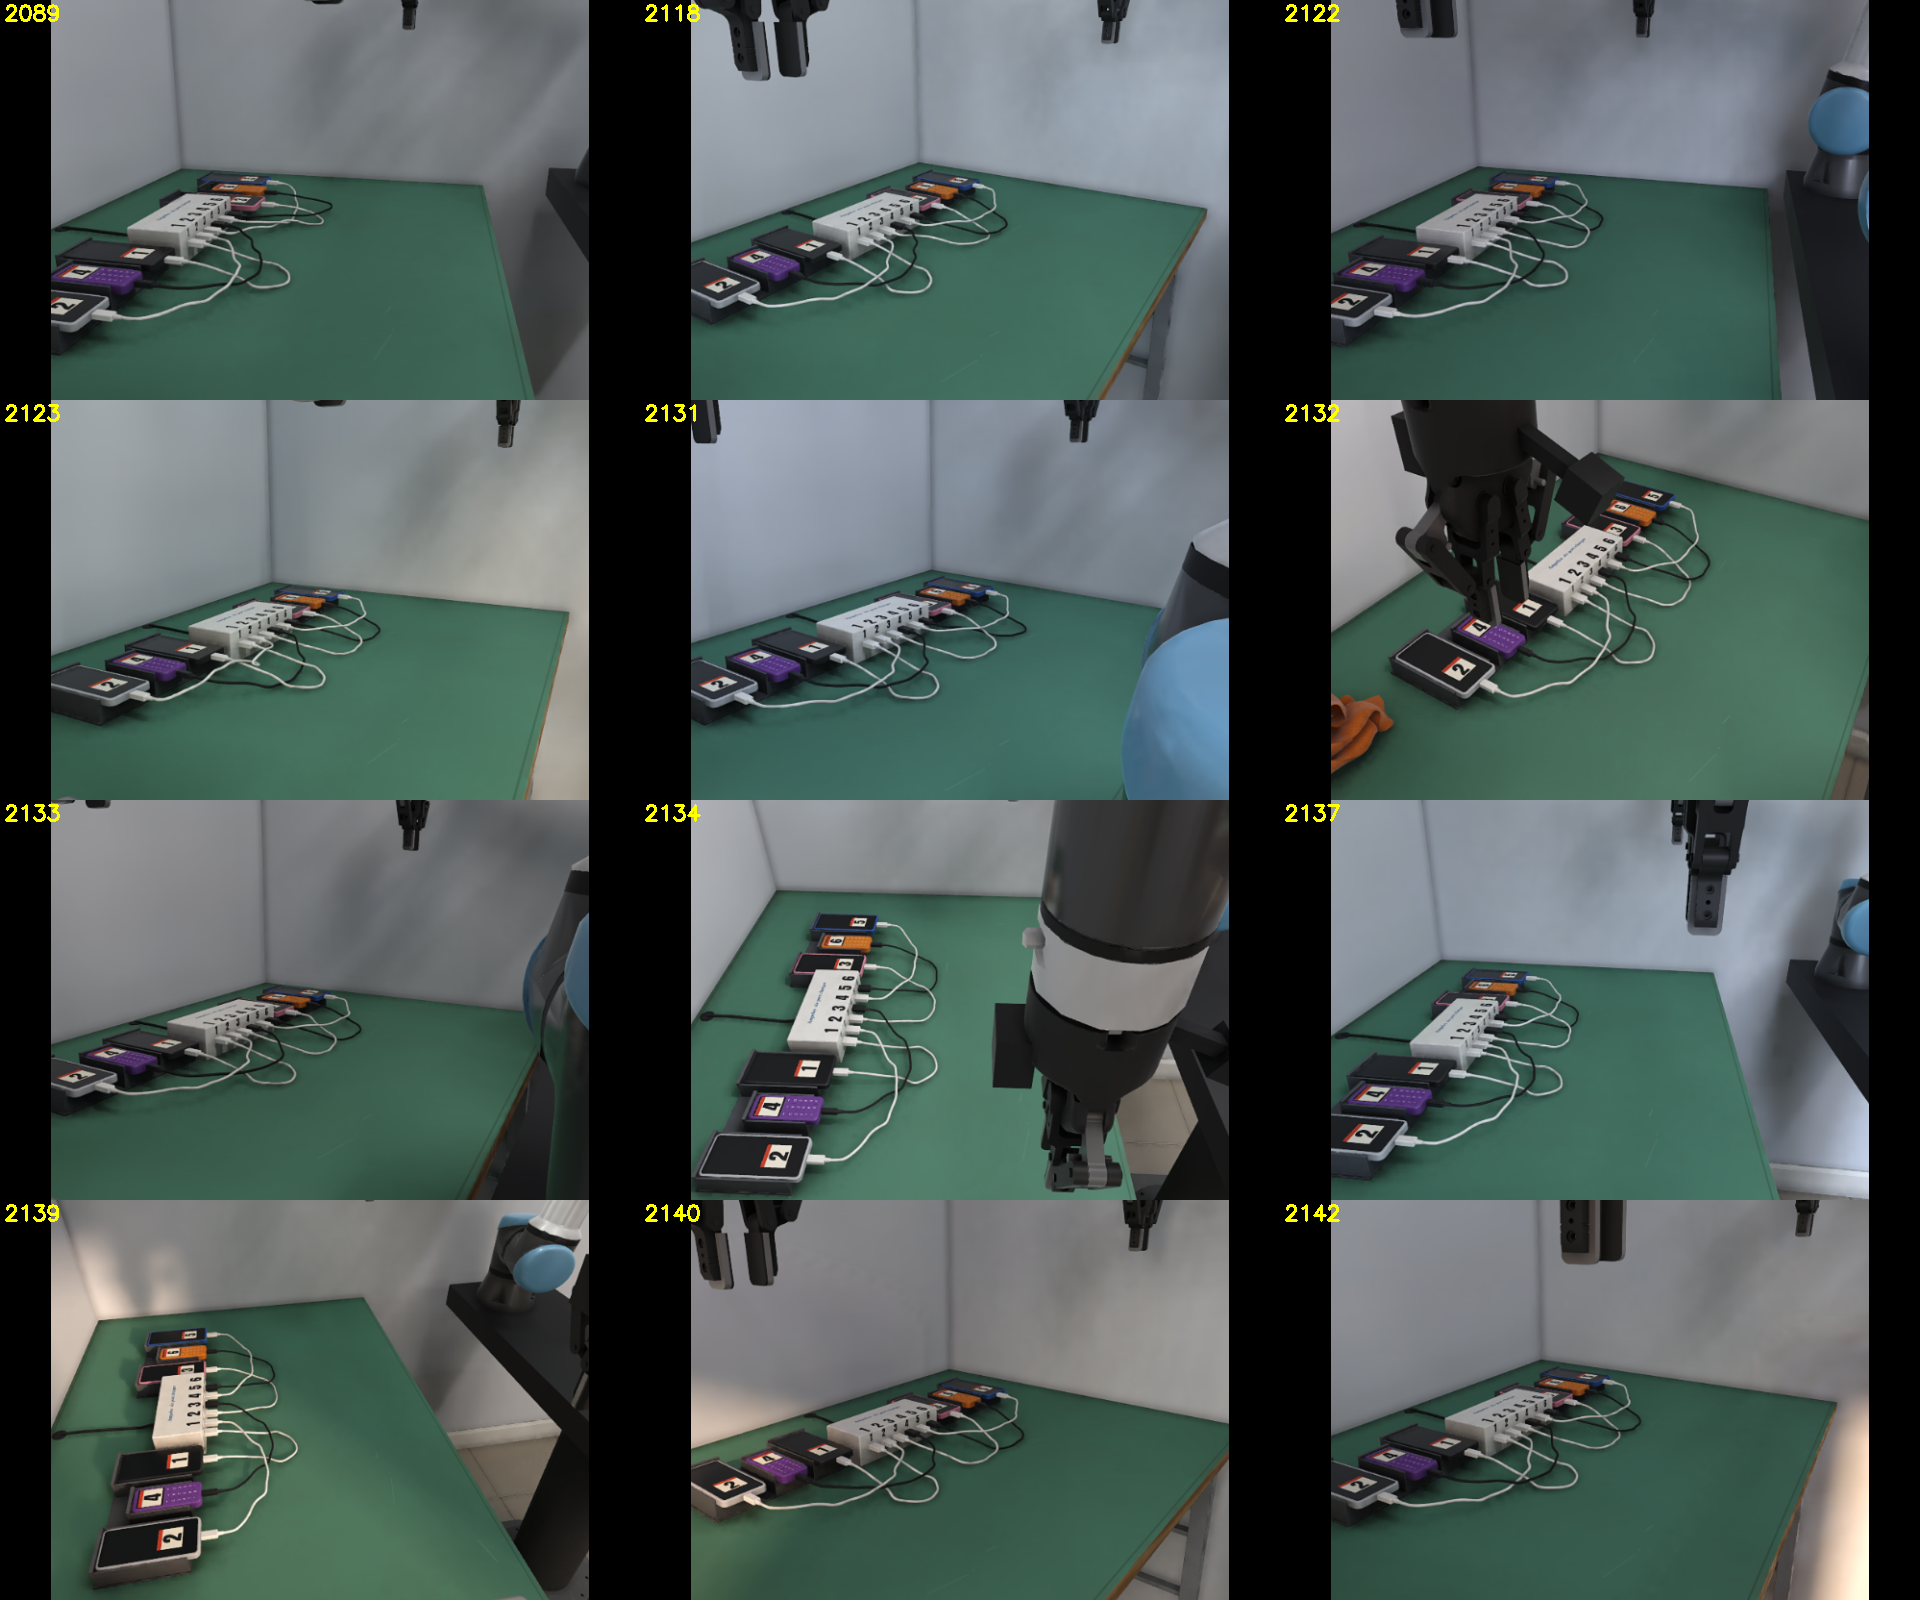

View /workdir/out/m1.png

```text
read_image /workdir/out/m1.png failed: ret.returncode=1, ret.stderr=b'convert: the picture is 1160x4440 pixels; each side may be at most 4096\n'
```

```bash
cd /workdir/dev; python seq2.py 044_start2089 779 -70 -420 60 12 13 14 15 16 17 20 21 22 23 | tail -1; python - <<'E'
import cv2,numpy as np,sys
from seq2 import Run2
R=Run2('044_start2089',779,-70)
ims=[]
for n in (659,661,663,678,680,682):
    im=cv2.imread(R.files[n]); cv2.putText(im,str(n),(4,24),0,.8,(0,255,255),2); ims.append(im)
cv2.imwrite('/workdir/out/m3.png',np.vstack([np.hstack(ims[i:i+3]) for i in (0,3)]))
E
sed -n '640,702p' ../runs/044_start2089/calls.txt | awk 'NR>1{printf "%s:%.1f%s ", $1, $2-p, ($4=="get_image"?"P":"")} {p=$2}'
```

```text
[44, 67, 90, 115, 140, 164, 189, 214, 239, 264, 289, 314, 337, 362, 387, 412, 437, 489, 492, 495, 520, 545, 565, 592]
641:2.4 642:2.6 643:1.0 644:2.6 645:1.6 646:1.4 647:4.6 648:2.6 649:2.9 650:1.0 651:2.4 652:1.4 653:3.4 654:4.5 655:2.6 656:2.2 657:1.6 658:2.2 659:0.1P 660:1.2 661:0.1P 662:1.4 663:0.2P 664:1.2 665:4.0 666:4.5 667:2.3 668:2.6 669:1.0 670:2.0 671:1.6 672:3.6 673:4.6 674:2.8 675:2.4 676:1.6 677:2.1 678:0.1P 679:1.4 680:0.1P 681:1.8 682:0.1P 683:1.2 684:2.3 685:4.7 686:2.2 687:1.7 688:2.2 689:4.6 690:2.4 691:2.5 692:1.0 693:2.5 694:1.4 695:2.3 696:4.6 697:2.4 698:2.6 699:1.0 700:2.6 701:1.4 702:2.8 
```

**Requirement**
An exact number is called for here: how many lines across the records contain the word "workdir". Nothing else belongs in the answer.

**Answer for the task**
4